Bela Vista de Goiás is a city located in central Goiás state in Brazil.

==Location==
It is 45 kilometers from the state capital of Goiânia

The municipality has boundaries with Hidrolândia, Caldazinha, Aparecida de Goiânia, Senador Canedo, and Silvânia. It is part of the Goiânia Microregion, which has more than one million seven hundred thousand inhabitants.

Bela Vista de Goiás is crossed by the following rivers and streams: Meia Ponte River, Caldas, Piracanjuba, Boa Vista, Arapuca, Sozinha, São José, Aborrecido, Nuelo, Barro Amarelo, São Bento, Furado, Sucuri and Boa Vistinha.

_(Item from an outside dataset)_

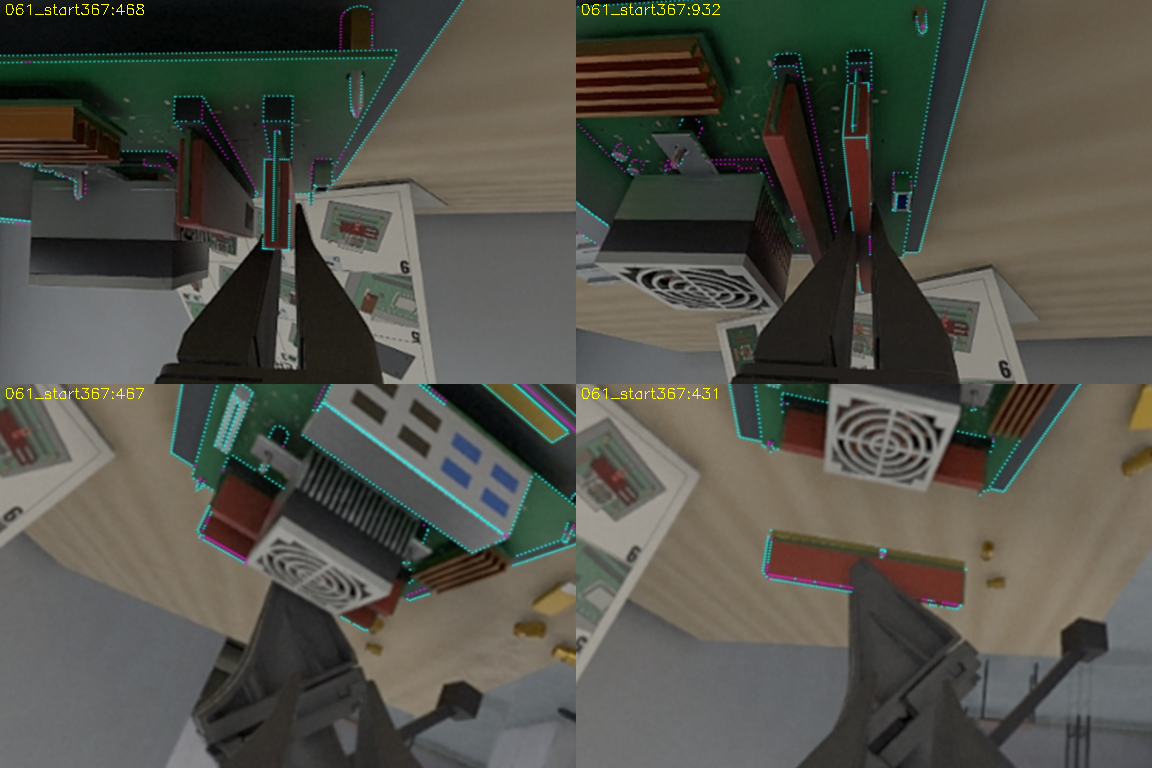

==Demographic and political data==
- Population density: 16.15 inhabitants/km^{2} (2007)
- Population growth rate: 1.01% (2000-2007)
- Population in 2007: 20,615
- Population in 1980: 17,255
- Population in 1991: 17,316
- Urban population: 14,296 (2007)
- Rural population: 6,319 (2007)
- Urban and rural population in 1990: 6,010 inhab / 11,245 inhab
- Eligible voters: 15,970 (2007)
- City government in 2007: mayor (Wilson Marcos Teles), vice-mayor (Sônia Maria Moreira Gonçalves), and 9 councilpersons

==Economy==
During the period of 1930 to 1950 Bela Vista was famous for its tobacco production and was called the "Tobacco capital of Brazil"". Low international prices caused the gradual abandonment of this crop and today the economy is more diversified with fruit production, milk, and the poultry industry.

There is a large herd of cattle—113,620 head in 2006, of which 21,590 were milking cows.
It is one of the largest producers of milk in the state and has two milk processing units. There are approximately eight thousand milk producers, of whom 70% are small farmers. Milk production was over 30 million liters a year in 2003.

The main employer of the region is Granja Saito, a producer of poultry. Poultry production, besides being the mainstay of the economy, stimulates the local production of corn, soybeans, and wheat. According to IBGE there were 1,390,000 chickens in the region. Egg production was 27,104 dozens a year (2006).

===Agricultural products===
The main agricultural products in 2006 were bananas, coffee, coconut, citrus fruits, rice, manioc, corn, and soybeans.
Source: IBGE

===Sectors of employment (2003)===
The main economic employers in 2003 were:
- agriculture and cattle raising: 523 workers
- transformation industries: 689 workers
- construction: 231 workers
- commerce: 278 units employing 782 workers
- public administration: 415 workers

==Health==
- Infant mortality in 2000: 22.68
- Infant mortality in 1990: 28.50
- Hospitals: 2 with 59 beds in 2007

==Education==
- Literacy rate in 2000: 87.7
- Literacy rate in 1991: 80.3
- There were 27 schools with 5,980 students enrolled in 2006
See Sepin for data on municipalities in Goiás.

Human Development Index: 0.744
- State ranking: 92 (out of 242 municipalities)
- National ranking: 2,052 (out of 5,507 municipalities)

Data are from 2000

==Historic structures==

Bela Vista de Goiás is home to a number of structures of the late 19th century. The House of Senador Canedo was designated a national monument by the National Institute of Historic and Artistic Heritage (IPHAN) in 1986.